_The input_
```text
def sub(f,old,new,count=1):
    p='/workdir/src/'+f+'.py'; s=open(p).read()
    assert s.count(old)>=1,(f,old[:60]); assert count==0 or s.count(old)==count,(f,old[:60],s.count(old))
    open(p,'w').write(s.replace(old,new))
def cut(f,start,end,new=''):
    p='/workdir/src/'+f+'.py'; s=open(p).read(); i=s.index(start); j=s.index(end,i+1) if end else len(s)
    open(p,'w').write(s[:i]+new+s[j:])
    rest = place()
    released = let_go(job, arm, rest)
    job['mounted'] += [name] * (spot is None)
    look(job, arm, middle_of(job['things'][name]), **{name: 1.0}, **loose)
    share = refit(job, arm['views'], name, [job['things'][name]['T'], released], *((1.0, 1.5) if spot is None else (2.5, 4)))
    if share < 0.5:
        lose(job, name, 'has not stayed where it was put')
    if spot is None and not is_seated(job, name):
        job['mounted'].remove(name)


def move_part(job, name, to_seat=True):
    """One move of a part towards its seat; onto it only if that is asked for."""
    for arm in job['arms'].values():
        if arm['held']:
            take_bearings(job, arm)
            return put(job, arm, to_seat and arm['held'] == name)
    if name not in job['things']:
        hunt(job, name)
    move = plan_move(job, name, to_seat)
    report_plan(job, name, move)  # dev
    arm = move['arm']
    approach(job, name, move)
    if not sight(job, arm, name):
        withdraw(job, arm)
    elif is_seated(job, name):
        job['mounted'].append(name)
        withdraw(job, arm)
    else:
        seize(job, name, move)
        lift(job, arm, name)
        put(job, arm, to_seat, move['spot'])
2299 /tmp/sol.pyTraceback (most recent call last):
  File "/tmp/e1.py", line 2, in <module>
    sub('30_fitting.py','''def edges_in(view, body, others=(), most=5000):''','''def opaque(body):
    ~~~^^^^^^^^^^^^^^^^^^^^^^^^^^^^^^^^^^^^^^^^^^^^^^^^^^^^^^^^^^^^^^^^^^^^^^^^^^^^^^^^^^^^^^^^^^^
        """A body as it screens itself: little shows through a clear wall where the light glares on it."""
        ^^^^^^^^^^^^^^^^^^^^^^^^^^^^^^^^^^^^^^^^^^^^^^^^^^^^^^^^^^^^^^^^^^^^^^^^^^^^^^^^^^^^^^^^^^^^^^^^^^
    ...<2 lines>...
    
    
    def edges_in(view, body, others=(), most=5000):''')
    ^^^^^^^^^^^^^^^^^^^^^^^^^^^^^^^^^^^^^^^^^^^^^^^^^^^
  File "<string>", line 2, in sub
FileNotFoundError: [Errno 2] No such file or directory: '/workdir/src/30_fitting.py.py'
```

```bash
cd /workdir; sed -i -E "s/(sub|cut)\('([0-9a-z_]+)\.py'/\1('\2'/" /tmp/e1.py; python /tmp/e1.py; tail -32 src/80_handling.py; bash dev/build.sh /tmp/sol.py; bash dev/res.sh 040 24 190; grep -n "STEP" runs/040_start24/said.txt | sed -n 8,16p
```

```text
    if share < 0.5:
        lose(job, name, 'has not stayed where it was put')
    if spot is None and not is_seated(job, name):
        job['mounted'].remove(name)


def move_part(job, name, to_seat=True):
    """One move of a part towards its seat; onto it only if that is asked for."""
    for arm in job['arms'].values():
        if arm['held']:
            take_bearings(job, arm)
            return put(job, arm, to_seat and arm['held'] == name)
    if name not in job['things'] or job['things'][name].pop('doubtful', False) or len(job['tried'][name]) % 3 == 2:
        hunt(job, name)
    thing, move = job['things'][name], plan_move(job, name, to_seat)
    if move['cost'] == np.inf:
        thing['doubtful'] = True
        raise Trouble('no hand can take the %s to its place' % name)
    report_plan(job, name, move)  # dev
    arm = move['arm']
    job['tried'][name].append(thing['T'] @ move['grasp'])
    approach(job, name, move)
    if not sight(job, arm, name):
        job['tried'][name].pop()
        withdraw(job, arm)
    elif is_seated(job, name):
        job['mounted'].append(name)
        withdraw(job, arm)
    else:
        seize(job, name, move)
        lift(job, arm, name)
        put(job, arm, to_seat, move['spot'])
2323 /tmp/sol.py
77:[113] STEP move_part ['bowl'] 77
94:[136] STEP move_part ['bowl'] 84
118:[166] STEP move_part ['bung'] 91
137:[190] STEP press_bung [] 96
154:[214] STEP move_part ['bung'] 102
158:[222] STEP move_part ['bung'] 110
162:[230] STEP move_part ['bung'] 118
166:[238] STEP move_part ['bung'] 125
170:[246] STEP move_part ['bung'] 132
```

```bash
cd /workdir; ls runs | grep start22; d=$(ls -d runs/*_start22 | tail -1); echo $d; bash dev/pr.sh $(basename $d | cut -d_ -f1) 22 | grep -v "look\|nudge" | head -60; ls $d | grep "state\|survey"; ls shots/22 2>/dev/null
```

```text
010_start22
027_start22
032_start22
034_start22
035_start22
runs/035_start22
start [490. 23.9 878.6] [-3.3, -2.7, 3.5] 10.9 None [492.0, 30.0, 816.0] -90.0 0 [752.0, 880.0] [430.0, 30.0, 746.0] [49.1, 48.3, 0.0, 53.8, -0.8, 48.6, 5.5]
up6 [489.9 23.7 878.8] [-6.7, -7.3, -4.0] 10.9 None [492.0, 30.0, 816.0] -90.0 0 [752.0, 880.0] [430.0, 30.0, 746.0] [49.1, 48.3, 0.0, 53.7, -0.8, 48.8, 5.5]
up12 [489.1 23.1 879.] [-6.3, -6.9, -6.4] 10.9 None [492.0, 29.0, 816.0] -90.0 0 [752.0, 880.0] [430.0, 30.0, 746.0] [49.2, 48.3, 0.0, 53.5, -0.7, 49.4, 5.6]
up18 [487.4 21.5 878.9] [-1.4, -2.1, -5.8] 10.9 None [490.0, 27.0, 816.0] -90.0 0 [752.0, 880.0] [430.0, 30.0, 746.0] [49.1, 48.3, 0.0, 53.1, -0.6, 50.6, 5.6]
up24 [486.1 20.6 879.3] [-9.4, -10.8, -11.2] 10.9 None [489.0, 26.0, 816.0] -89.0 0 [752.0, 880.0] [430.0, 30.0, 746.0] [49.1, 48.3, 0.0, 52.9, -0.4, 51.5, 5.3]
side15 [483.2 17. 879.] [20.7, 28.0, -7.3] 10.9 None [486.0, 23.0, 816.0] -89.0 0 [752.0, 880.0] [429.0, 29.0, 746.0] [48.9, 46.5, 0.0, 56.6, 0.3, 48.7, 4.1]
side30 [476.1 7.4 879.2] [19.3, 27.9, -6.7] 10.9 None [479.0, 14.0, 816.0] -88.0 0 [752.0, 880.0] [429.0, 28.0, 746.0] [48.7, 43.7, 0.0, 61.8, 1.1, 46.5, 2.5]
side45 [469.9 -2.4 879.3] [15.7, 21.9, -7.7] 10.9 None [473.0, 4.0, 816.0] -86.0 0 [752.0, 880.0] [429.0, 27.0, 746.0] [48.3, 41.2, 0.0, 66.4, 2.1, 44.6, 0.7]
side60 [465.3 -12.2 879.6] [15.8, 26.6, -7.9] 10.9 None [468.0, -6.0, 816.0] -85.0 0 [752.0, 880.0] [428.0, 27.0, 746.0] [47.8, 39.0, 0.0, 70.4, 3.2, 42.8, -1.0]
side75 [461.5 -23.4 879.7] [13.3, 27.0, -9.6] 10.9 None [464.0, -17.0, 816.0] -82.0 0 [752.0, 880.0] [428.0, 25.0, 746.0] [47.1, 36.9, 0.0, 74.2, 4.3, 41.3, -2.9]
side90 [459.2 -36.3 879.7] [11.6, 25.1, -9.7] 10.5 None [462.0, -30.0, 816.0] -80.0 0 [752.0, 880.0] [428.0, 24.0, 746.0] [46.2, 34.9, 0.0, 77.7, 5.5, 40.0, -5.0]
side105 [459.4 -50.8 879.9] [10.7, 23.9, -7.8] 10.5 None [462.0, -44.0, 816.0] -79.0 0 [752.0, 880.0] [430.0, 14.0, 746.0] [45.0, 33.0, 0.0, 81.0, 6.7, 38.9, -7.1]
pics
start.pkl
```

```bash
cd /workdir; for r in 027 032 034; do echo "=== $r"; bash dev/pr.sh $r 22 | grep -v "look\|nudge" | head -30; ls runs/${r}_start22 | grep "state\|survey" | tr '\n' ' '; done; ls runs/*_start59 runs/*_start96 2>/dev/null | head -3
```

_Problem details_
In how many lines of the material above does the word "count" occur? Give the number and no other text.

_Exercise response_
2